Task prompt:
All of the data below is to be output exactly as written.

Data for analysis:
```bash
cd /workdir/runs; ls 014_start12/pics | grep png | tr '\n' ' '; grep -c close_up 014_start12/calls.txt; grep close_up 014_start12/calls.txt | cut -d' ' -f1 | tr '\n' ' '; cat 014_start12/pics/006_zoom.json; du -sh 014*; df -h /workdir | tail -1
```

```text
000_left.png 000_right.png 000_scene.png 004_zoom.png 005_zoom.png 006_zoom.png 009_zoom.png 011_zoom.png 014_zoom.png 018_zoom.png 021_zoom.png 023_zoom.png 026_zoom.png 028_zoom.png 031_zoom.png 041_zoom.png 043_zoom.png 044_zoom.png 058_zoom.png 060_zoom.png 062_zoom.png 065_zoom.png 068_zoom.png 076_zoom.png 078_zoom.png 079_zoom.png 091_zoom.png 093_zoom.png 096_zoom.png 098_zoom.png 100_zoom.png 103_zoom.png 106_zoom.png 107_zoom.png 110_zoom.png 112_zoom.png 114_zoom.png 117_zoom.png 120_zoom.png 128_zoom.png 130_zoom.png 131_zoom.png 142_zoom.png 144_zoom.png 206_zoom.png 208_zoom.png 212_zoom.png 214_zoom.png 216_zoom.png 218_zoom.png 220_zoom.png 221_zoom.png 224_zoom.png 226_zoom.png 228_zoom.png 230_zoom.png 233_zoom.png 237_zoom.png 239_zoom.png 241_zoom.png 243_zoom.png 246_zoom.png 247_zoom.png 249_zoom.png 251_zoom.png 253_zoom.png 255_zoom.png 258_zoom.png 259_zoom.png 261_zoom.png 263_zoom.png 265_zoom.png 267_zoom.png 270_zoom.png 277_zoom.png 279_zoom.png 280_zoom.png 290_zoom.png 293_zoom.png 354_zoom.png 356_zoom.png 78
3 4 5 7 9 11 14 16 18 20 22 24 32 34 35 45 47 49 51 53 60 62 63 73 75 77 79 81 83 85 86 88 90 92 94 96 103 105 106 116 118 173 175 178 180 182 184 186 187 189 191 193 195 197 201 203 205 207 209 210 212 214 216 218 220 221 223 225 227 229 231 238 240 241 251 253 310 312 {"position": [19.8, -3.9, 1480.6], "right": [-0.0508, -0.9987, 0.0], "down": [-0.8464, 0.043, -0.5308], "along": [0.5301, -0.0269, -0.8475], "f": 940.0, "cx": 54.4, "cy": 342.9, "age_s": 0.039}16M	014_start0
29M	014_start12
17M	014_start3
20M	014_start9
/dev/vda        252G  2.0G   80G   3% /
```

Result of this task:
```bash
cd /workdir/runs; ls 014_start12/pics | grep png | tr '\n' ' '; grep -c close_up 014_start12/calls.txt; grep close_up 014_start12/calls.txt | cut -d' ' -f1 | tr '\n' ' '; cat 014_start12/pics/006_zoom.json; du -sh 014*; df -h /workdir | tail -1
```

```text
000_left.png 000_right.png 000_scene.png 004_zoom.png 005_zoom.png 006_zoom.png 009_zoom.png 011_zoom.png 014_zoom.png 018_zoom.png 021_zoom.png 023_zoom.png 026_zoom.png 028_zoom.png 031_zoom.png 041_zoom.png 043_zoom.png 044_zoom.png 058_zoom.png 060_zoom.png 062_zoom.png 065_zoom.png 068_zoom.png 076_zoom.png 078_zoom.png 079_zoom.png 091_zoom.png 093_zoom.png 096_zoom.png 098_zoom.png 100_zoom.png 103_zoom.png 106_zoom.png 107_zoom.png 110_zoom.png 112_zoom.png 114_zoom.png 117_zoom.png 120_zoom.png 128_zoom.png 130_zoom.png 131_zoom.png 142_zoom.png 144_zoom.png 206_zoom.png 208_zoom.png 212_zoom.png 214_zoom.png 216_zoom.png 218_zoom.png 220_zoom.png 221_zoom.png 224_zoom.png 226_zoom.png 228_zoom.png 230_zoom.png 233_zoom.png 237_zoom.png 239_zoom.png 241_zoom.png 243_zoom.png 246_zoom.png 247_zoom.png 249_zoom.png 251_zoom.png 253_zoom.png 255_zoom.png 258_zoom.png 259_zoom.png 261_zoom.png 263_zoom.png 265_zoom.png 267_zoom.png 270_zoom.png 277_zoom.png 279_zoom.png 280_zoom.png 290_zoom.png 293_zoom.png 354_zoom.png 356_zoom.png 78
3 4 5 7 9 11 14 16 18 20 22 24 32 34 35 45 47 49 51 53 60 62 63 73 75 77 79 81 83 85 86 88 90 92 94 96 103 105 106 116 118 173 175 178 180 182 184 186 187 189 191 193 195 197 201 203 205 207 209 210 212 214 216 218 220 221 223 225 227 229 231 238 240 241 251 253 310 312 {"position": [19.8, -3.9, 1480.6], "right": [-0.0508, -0.9987, 0.0], "down": [-0.8464, 0.043, -0.5308], "along": [0.5301, -0.0269, -0.8475], "f": 940.0, "cx": 54.4, "cy": 342.9, "age_s": 0.039}16M	014_start0
29M	014_start12
17M	014_start3
20M	014_start9
/dev/vda        252G  2.0G   80G   3% /
```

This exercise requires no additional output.